Authors :
Presenting Author: Yejin Ann, BA – Center for Neuroscience Imaging Research, Institute for Basic Science, Department of Intelligent Precision Healthcare Convergence, Sungkyunkwan University, Suwon, South Korea
Seok-Jun Hong, PhD – Center for Neuroscience Imaging Research, Institute for Basic Science, Department of Intelligent Precision Healthcare Convergence, Sungkyunkwan University, Suwon, South Korea / Center for the Developing Brain, Child Mind Institute, NY, United States; Youn-Min Sohn, MD, PhD – Neuroscience Center, Samsung Medical Center, Seoul, South Korea / Department of Neurology, Samsung Medical Center, Sungkyunkwan University School of Medicine, Seoul, South Korea
Rationale:
The anterior and centromedian thalamic nuclei (ATN, CM) are the commonly target regions in deep brain stimulation (DBS) for epilepsy.

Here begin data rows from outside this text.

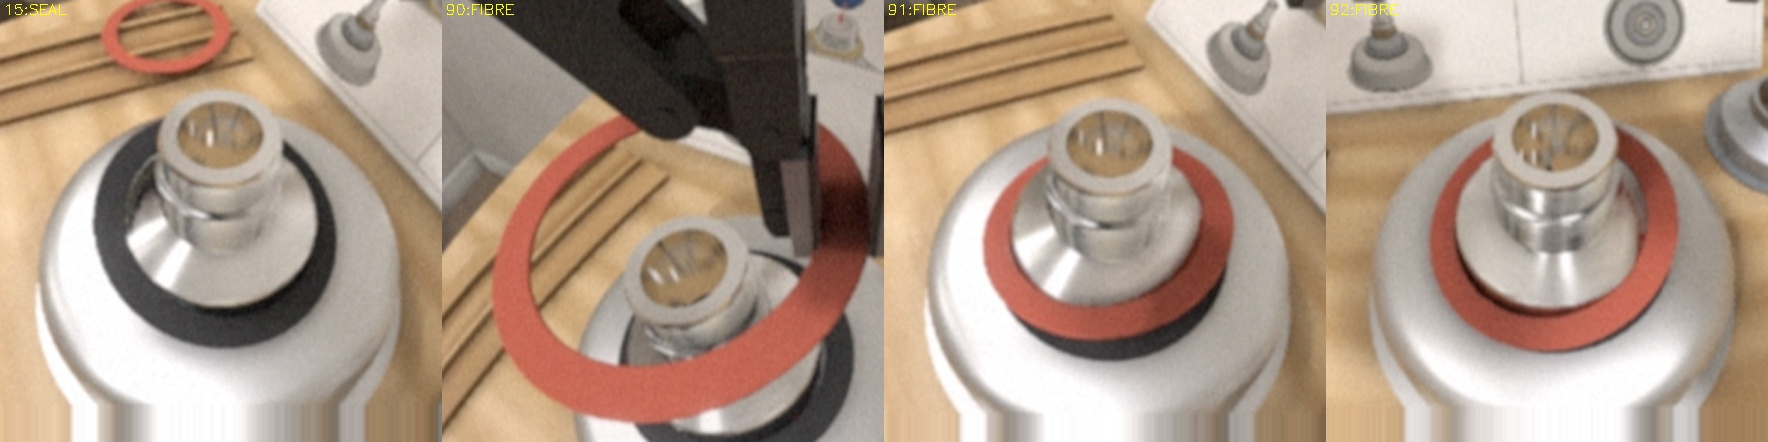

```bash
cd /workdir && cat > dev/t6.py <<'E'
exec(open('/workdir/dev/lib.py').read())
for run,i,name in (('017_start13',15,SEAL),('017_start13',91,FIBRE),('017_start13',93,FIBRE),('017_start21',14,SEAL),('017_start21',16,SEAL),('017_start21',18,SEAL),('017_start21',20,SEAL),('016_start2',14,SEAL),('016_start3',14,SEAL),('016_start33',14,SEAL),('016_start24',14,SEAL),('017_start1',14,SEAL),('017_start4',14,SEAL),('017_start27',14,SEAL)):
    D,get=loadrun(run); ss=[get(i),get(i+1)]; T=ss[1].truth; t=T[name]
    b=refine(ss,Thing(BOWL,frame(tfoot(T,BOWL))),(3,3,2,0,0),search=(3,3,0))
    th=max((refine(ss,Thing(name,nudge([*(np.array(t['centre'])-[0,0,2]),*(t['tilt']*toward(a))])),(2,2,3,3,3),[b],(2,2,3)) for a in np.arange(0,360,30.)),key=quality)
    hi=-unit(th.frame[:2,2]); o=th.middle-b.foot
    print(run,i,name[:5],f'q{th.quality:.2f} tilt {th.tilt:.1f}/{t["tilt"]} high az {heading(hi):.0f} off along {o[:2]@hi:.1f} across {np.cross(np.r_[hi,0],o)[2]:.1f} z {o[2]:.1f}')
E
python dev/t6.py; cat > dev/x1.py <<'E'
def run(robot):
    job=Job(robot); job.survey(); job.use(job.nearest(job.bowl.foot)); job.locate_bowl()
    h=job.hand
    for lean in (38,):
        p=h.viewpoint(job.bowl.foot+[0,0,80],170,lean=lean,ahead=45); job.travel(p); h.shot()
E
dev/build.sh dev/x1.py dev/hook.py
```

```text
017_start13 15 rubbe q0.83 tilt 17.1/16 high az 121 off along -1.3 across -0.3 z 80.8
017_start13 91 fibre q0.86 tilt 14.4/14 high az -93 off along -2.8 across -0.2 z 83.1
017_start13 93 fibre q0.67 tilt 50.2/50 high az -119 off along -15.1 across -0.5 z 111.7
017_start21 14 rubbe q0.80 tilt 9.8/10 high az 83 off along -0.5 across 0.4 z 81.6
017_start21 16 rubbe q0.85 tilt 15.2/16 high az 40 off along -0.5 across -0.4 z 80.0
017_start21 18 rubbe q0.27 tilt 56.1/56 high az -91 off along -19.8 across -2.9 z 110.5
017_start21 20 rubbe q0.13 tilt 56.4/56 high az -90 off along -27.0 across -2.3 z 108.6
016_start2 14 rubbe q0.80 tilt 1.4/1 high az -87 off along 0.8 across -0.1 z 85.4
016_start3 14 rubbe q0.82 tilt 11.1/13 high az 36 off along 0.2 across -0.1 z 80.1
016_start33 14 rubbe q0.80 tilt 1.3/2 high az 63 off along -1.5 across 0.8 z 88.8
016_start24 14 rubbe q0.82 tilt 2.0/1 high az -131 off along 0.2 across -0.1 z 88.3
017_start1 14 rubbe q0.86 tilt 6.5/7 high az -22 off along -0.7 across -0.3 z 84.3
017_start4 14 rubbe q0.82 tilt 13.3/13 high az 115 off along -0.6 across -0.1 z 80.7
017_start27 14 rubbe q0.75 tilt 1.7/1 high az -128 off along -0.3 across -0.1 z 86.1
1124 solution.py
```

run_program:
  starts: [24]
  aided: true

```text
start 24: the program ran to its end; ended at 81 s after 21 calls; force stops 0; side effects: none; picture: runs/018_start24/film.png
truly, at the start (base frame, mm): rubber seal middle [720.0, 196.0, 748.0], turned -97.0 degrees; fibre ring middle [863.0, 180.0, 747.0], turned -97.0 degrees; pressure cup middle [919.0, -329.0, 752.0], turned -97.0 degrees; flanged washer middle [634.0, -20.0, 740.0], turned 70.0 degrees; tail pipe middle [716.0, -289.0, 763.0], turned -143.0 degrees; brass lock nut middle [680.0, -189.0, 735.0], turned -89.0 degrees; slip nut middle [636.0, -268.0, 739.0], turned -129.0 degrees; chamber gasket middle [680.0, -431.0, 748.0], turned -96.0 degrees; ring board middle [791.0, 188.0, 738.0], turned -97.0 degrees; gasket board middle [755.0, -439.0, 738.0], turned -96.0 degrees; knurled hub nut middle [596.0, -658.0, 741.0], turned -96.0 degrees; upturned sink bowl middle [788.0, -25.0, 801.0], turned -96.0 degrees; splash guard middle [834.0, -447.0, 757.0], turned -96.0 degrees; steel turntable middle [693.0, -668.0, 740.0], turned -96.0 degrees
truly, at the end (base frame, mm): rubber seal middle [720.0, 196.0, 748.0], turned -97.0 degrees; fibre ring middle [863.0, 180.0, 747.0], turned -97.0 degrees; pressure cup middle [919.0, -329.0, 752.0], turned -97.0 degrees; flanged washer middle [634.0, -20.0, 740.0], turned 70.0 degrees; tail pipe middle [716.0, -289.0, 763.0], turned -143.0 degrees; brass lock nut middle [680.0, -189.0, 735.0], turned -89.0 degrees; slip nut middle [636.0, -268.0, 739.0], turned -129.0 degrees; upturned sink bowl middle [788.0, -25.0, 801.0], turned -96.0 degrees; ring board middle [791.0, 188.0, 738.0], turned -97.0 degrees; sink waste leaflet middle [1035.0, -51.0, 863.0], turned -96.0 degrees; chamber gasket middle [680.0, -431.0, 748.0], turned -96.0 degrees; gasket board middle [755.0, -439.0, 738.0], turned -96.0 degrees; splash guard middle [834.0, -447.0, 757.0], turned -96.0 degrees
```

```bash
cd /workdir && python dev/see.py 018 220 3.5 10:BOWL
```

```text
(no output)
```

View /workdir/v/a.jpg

To optimize this surgical planning, several MRI-based thalamic atlases have been introduced, but they were mostly unsuccessful for the purpose of precise DBS targeting (Ewert et al., 2018). Moreover, while the efficacy of DBS has been reported in many previous studies, most were based on a small thalamic region-dependent seizure reduction (SR), not a rigorous imaging-based prediction, which may guarantee generalizable accuracy for unseen cases. Here, we addressed these issues by 1) validating existing thalamic atlases based on histological comparisons, 2) building a convolutional neural network (CNN) predicting SR based on DBS patterns, and 3) assessment of the overlap of significant regions (from this prediction) with the previously validated atlases.
Methods:
We validated existing thalamic atlases (Allen (Ding et al., 2017), Freesurfer (Iglesia et al., 2018), Ilinsky (Ilinsky et al., 2018), Distal (Ewert et al., 2018) and Thomas (Su et al., 2019)) by comparing the postmortem brain data (Alkemade et al., 2022). We first manually segmented ATN and CM in histology based on their anatomical landmarks (Fig1A) and calculated a dice index (DI) between these segmentations and the borders of nuclei in MRI atlases. We then chose the atlas with the highest DI in further analyses.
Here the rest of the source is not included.